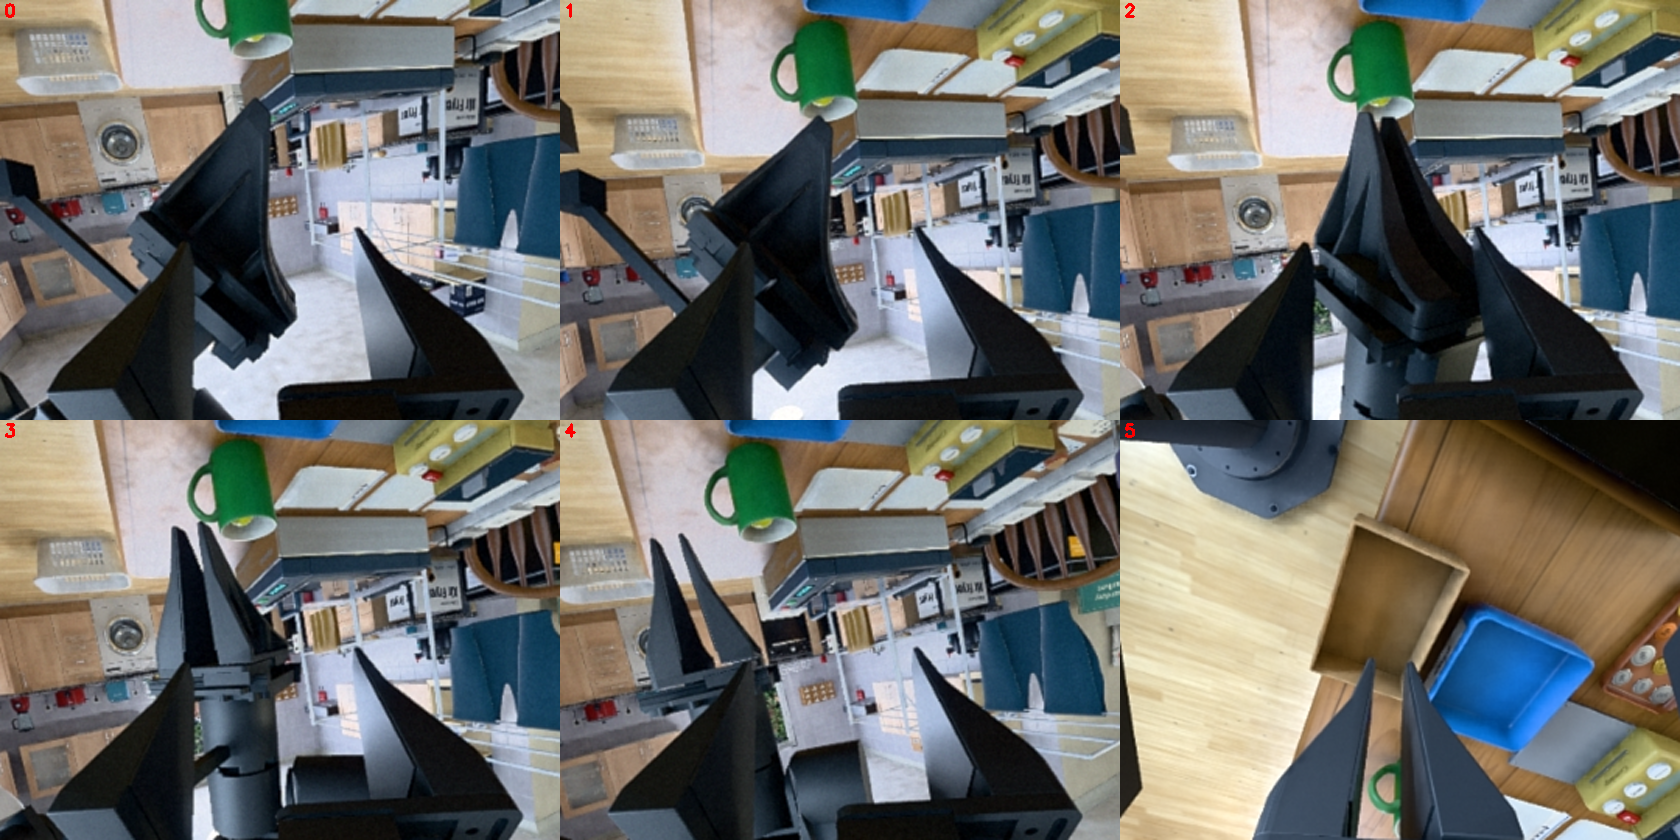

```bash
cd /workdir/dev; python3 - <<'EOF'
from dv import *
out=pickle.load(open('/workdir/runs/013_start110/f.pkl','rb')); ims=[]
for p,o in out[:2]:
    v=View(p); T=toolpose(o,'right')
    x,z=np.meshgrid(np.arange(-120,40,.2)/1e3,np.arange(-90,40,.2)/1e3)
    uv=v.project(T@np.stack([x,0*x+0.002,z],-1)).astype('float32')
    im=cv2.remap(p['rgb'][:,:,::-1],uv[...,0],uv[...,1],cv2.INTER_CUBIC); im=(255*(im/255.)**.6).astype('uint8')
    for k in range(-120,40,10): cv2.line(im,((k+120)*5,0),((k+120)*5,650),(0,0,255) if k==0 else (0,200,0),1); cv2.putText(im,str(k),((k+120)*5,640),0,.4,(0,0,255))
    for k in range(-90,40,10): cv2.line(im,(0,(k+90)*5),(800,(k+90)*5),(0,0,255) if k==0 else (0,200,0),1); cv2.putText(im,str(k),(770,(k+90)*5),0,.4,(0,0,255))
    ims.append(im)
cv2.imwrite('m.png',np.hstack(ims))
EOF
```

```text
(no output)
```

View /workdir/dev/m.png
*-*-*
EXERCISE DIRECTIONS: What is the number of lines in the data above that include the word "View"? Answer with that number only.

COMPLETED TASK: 2